Pro-Brexit MPs have slammed their own parliamentary committee’s report for being “gloomy” and “unduly negative”. Their hostility is revealing, since the document raises challenging, evidence-based questions about the government’s Brexit negotiation position.
Six MPs eventually voted against the publication, with only 10 members of the Exiting the European Union Committee backing it. Former culture secretary John Whittingdale called the document “unduly negative” while former justice minister Dominic Raab dubbed it “rushed, skewed and partisan”.
It isn’t. But neither does it set out to be “a devastating critique of the shambles that is the Conservative Brexit strategy”, as Lib Dem committee member Alistair Carmichael claims. Rather, it raises sobering questions and makes sensible recommendations about the monumental negotiating task ahead. As committee chair Hilary Benn told the BBC: “It’s fair, it’s reasonable, it’s based on the evidence.”

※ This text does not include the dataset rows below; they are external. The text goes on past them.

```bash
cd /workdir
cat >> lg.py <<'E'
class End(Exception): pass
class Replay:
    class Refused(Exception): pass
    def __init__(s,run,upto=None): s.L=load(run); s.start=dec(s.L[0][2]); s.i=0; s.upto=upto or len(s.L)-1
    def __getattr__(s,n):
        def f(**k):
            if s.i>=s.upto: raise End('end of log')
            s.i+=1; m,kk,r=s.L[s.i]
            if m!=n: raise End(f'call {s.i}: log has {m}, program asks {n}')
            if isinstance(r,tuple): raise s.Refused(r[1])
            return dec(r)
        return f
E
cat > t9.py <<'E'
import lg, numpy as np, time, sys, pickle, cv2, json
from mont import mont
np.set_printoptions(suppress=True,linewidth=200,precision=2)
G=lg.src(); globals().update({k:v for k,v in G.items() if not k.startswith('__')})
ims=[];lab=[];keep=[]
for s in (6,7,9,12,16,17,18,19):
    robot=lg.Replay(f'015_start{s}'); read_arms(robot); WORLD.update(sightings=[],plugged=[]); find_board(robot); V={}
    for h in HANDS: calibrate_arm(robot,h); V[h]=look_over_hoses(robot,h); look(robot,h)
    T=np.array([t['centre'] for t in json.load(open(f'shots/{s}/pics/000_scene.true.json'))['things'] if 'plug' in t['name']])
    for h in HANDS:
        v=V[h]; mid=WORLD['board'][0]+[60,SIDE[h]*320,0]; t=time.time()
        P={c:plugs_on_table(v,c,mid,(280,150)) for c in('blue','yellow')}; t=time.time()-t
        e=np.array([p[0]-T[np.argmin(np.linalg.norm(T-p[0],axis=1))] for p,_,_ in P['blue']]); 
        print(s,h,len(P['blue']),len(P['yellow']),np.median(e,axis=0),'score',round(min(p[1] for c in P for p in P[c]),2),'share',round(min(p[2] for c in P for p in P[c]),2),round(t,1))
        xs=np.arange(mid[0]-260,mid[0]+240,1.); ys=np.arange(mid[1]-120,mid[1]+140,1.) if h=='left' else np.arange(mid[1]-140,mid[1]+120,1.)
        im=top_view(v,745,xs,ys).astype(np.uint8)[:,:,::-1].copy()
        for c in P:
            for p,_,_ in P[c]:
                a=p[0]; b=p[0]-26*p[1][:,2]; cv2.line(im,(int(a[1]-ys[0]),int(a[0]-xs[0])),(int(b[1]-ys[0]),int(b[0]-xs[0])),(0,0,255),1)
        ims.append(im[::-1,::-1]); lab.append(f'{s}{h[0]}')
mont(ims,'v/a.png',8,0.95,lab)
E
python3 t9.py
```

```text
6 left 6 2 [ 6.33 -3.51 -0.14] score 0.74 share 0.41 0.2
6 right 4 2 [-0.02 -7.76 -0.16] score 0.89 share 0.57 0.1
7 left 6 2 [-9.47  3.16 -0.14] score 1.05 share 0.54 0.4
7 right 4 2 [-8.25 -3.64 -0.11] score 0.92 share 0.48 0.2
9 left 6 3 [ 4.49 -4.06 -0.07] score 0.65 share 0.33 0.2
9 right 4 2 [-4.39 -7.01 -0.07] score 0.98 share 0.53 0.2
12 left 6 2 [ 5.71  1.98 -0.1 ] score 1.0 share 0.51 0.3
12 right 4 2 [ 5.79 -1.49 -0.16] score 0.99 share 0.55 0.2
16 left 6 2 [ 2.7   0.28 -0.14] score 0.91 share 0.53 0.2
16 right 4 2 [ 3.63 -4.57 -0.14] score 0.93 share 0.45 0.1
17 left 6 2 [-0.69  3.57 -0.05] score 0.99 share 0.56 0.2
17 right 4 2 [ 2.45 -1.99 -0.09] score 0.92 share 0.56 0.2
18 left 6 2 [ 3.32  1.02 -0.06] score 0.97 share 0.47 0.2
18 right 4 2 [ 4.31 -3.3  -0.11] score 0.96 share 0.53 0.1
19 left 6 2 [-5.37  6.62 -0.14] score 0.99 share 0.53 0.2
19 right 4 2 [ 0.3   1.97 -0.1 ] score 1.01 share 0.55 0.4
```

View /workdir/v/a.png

Gibraltar has already shown how real these difficulties ahead are. The Rock was a rare issue on which the report was relatively upbeat, describing the “confidence” of Gibraltar’s chief minister that “the UK Government would find solutions to the challenges that leaving the EU presents”. Two days after the report went to the printers, Brexiters were launching Falklands-inspired threats at Spain.
Here are some of the key Brexit debates into which the report seeks more clarity, coherence and realism from the government.
EU citizens
It is hardly doom-mongering for the report to suggest that leaving the EU with no deal “could put [EU nationals living in the UK] in an uncertain position”. If anything, this understates the potentially nightmarish reality.
The report recommends “a stand-alone and separate deal” independent of the outcome of the rest of the negotiations, and welcomes recent meetings between negotiators and representatives of expat groups as “a positive step towards an early resolution”.
Ireland
The report warns that the economic impact of leaving the EU without a deal on tariff-free trade would be “extremely serious and damaging” on both sides of the Irish border, especially on the agri-food industry. Just one example: a bottle of Bailey’s must cross the border multiple times during manufacture.
Rather than dismissing the border issue out of hand, as Leavers like Boris Johnson did during the referendum, the committee joins calls to reach a solution on this “complex challenge” as soon as possible.
Security
The report is largely positive about security. It welcomes the government’s commitment to continue cooperation on foreign policy and defence. It points to “precedents for agreements” similar to the European Arrest Warrant in which the UK won’t have to cede control to the European Court of Justice. It even sees the possibility of “an imaginative solution” to continue cooperation with Europol, despite clear “technical obstacles”.
Trade
The report rightly calls the government’s plans for a UK-EU customs arrangement “vague”, with little detail beyond the intention to leave the Common External Tariff (CET) which sets the same tariffs on non-EU imports for all EU members. It also sensibly flags “a risk” that the EU won’t let the UK leave the CET while keeping tariff-free trade.
This is not “unduly negative” – it is realistic. The report calls for more contingency planning from the government for a “no deal” scenario in which the UK relies on World Trade Organisation rules. Similarly it insists the government “urgently develop resources and expertise for trade negotiations” and establish early on whether it can “grandfather” (i.e. keep the same preferential trade terms) the EU’s free trade deals with other countries.
Timing
The report points out two key things: that it would be unprecedented to do the kind of comprehensive free trade agreement Theresa May wants in two years; but that never before have two sides been so fully convergent in legal and regulatory terms. This, the report suggests, could mean a deal is done “more quickly than comparable agreements” such as the EU-Canada deal. It adds, however, that there is no evidence that the two-year timetable is realistic.
This is not gloomy, but rather an example of the sort of balanced expectation-management needed in the UK right now.
No deal
The part of the report which received most media attention says that Theresa May’s assertion that “no deal is better than a bad deal” is “unsubstantiated”. The report demands the government publish “a thorough assessment of the economic, legal and other implications” of leaving the EU with no deal in place.
The report argues that “the public and Parliament have a right to the maximum possible information” on the impact of no deal. Is this “skewed and partisan”? Only if you’re partisan against the public. Perhaps Brexiters are so hostile to this idea because they know just how dangerous this cliff-edge scenario would be.